Borderline Cases Like Viruses And Gene Swapping
Some parts of biology do not fit neatly into the simple tree metaphor. Viruses, for instance, copy themselves only inside host cells. Many carry RNA instead of DNA. They likely arose multiple times from bits of cellular genomes that learned to move between hosts.
Because of this mixed history, some researchers describe viruses as a tangled forest of lineages. Many probably do not trace back to the same LUCA as cellular life. Yet even here, viral proteins and strategies echo the machinery of cells, since viruses depend on host systems for copying and protein building.
Another wrinkle comes from horizontal gene transfer, where genes jump sideways between lineages rather than passing strictly from parent to offspring. Bacteria exchange DNA through plasmids and other routes. Some genes in early eukaryotes came from bacteria through events such as the origin of mitochondria and chloroplasts.
Horizontal transfer adds web-like links across the tree of life, especially among microbes. Still, when scientists look at the deepest core of shared genes and the overall patterns of similarity, the signal of common ancestry remains strong. The tree gains a few vines and cross-branches but does not lose its trunk.
Why The Idea Of Common Ancestry Matters
The claim that all living things are related might sound like a distant, abstract idea. In practice, it shapes daily work in medicine, agriculture, conservation, and biotechnology.
Because bacteria and humans share common core genes, researchers can test a process in microbes and then apply lessons to human cells. Shared ancestry explains why a gene from a jellyfish can trigger glowing proteins in mouse cells, or why a yeast gene can stand in for a damaged human gene in lab tests.
In conservation, shared ancestry helps explain why wiping out a single branch of the tree of life removes not just one species but a unique history of traits and genetic options. In agriculture, breeders rely on related wild relatives of crops for traits such as disease resistance and drought tolerance, drawn from branches that split long ago but still share enough DNA to cross.
For many people, the thought that all living things are related also reshapes how they see forests, oceans, and soil. A bird on a branch, a microbe in the soil, and a person walking by differ in scale and behavior, yet all carry versions of the same molecular script, traced back to ancient cells that once floated in early seas.
So, Are All Living Things Related?
Taking all lines of evidence together, the answer is yes.
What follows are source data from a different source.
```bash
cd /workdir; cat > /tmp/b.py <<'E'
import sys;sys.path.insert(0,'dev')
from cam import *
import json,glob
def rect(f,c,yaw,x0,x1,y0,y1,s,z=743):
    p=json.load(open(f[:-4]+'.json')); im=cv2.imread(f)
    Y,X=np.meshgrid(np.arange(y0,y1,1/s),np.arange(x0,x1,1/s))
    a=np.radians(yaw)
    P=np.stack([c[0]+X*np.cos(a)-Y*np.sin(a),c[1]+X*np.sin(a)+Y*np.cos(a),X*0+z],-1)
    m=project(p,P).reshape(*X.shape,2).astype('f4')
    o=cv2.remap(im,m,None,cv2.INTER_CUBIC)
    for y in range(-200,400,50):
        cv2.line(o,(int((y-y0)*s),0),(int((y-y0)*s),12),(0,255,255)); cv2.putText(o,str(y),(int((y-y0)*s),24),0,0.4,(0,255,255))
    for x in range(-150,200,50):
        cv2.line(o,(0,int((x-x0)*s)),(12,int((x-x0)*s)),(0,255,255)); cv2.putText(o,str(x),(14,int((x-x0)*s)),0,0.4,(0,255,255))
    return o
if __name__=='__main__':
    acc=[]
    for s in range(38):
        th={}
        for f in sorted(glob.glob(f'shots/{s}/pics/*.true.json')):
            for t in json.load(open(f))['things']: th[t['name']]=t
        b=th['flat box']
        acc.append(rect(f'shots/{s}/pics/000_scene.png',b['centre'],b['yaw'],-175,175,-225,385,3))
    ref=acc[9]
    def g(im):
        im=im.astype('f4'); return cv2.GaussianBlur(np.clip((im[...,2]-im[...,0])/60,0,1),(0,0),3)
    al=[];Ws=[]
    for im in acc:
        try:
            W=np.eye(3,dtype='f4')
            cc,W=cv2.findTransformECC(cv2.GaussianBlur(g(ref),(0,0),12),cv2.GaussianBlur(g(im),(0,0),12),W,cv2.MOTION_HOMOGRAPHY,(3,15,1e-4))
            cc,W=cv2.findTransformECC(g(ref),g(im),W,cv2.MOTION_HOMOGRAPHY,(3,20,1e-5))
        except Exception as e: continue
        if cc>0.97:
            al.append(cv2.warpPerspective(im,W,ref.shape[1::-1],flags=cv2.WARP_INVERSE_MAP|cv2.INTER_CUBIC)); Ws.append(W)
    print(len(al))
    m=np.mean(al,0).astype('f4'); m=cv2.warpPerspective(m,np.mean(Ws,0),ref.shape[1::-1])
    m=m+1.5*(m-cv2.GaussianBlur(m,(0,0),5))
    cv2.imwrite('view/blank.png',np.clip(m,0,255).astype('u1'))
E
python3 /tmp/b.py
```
DNA, the genetic code, core proteins, cell structures, and the fossil record all line up with a single deep history for cellular life. The last universal common ancestor sits near the base of that history, with lineages branching out into the diversity seen today.
New genomes and fossils may refine dates and details, and debates will continue about the exact shape of the earliest branches or the origins of viruses. Still, the broad picture has held up through decades of testing. Every cell that grows and divides on Earth today fits into one enormous family story, linked by shared molecules and a chain of ancestors stretching back billions of years.